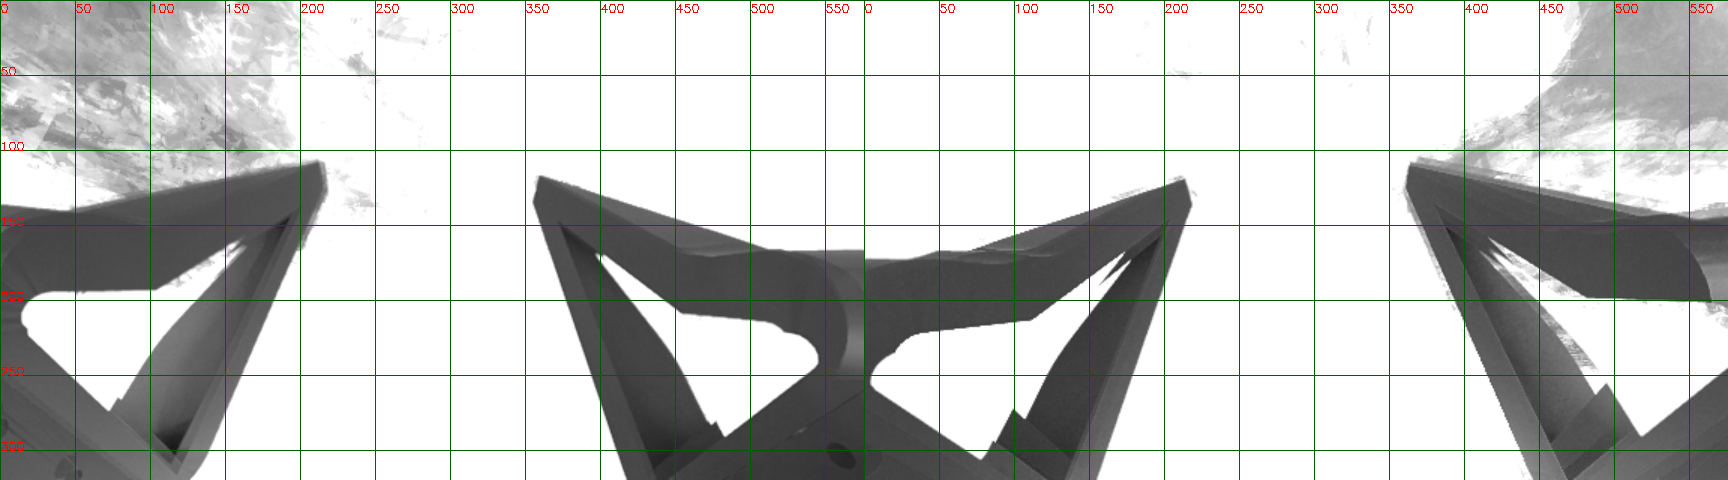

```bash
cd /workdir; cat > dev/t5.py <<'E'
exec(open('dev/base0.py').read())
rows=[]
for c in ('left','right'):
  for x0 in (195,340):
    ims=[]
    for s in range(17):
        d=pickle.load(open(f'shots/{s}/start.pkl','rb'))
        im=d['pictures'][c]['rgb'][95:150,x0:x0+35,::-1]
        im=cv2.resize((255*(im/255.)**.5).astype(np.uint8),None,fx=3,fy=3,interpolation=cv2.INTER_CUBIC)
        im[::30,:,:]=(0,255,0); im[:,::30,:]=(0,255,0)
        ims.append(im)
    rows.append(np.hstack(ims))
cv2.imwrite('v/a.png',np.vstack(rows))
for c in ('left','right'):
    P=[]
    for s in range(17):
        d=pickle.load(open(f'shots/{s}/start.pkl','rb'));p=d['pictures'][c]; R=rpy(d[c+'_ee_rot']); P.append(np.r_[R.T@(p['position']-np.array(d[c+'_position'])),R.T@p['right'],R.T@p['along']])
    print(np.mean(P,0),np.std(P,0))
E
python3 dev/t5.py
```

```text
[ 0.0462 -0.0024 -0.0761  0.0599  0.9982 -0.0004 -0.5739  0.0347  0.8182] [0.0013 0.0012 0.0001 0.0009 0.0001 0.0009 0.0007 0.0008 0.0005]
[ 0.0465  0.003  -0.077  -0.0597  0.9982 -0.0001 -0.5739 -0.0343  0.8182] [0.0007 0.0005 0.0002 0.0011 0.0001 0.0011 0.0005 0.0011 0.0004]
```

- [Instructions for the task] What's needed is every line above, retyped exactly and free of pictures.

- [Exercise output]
```bash
cd /workdir; cat > dev/t5.py <<'E'
exec(open('dev/base0.py').read())
rows=[]
for c in ('left','right'):
  for x0 in (195,340):
    ims=[]
    for s in range(17):
        d=pickle.load(open(f'shots/{s}/start.pkl','rb'))
        im=d['pictures'][c]['rgb'][95:150,x0:x0+35,::-1]
        im=cv2.resize((255*(im/255.)**.5).astype(np.uint8),None,fx=3,fy=3,interpolation=cv2.INTER_CUBIC)
        im[::30,:,:]=(0,255,0); im[:,::30,:]=(0,255,0)
        ims.append(im)
    rows.append(np.hstack(ims))
cv2.imwrite('v/a.png',np.vstack(rows))
for c in ('left','right'):
    P=[]
    for s in range(17):
        d=pickle.load(open(f'shots/{s}/start.pkl','rb'));p=d['pictures'][c]; R=rpy(d[c+'_ee_rot']); P.append(np.r_[R.T@(p['position']-np.array(d[c+'_position'])),R.T@p['right'],R.T@p['along']])
    print(np.mean(P,0),np.std(P,0))
E
python3 dev/t5.py
```

```text
[ 0.0462 -0.0024 -0.0761  0.0599  0.9982 -0.0004 -0.5739  0.0347  0.8182] [0.0013 0.0012 0.0001 0.0009 0.0001 0.0009 0.0007 0.0008 0.0005]
[ 0.0465  0.003  -0.077  -0.0597  0.9982 -0.0001 -0.5739 -0.0343  0.8182] [0.0007 0.0005 0.0002 0.0011 0.0001 0.0011 0.0005 0.0011 0.0004]
```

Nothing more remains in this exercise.